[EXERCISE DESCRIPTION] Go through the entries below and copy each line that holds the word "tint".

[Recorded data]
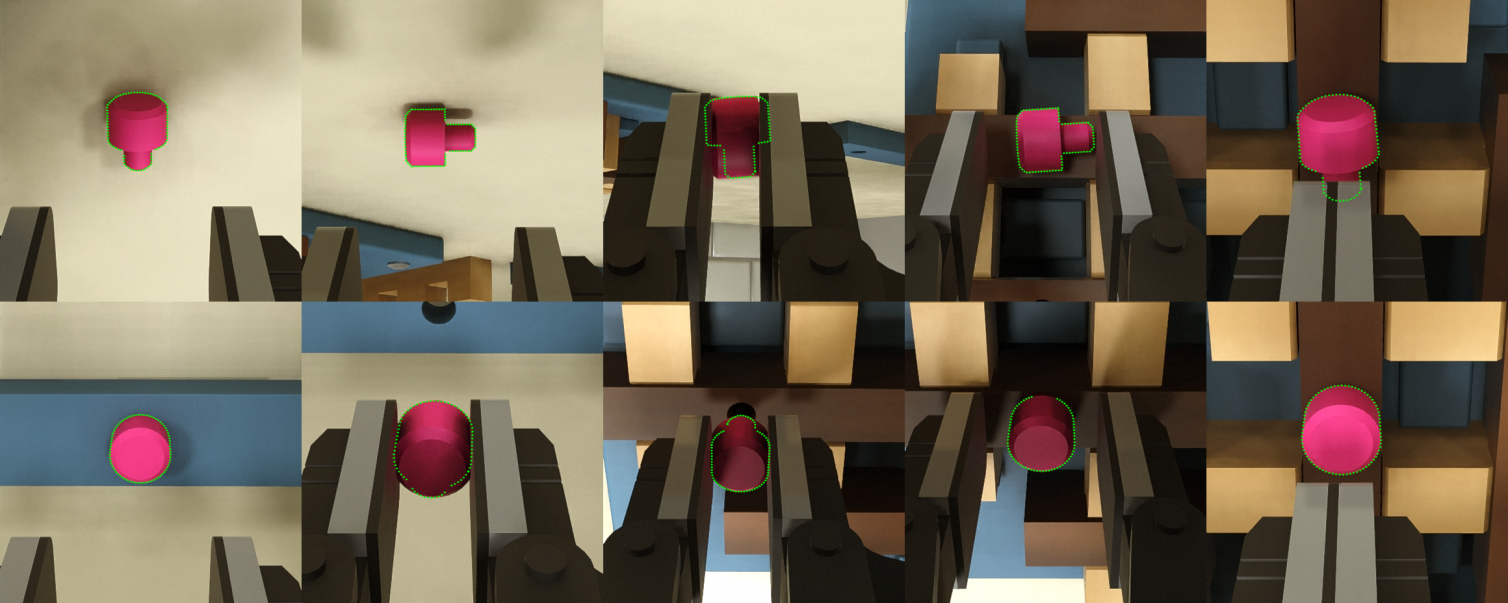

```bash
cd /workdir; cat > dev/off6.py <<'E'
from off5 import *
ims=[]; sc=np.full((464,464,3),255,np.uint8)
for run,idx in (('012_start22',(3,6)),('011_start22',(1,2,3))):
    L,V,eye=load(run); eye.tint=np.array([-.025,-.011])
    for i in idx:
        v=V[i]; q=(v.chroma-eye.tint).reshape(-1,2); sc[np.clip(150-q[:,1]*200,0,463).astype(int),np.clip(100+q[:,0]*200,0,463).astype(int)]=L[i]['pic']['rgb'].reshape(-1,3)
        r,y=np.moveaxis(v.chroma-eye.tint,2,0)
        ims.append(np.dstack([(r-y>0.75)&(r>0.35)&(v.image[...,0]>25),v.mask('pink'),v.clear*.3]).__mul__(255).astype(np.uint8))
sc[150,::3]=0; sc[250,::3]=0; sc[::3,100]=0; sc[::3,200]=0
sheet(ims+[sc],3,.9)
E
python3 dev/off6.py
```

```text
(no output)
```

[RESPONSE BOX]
    L,V,eye=load(run); eye.tint=np.array([-.025,-.011])
        v=V[i]; q=(v.chroma-eye.tint).reshape(-1,2); sc[np.clip(150-q[:,1]*200,0,463).astype(int),np.clip(100+q[:,0]*200,0,463).astype(int)]=L[i]['pic']['rgb'].reshape(-1,3)
        r,y=np.moveaxis(v.chroma-eye.tint,2,0)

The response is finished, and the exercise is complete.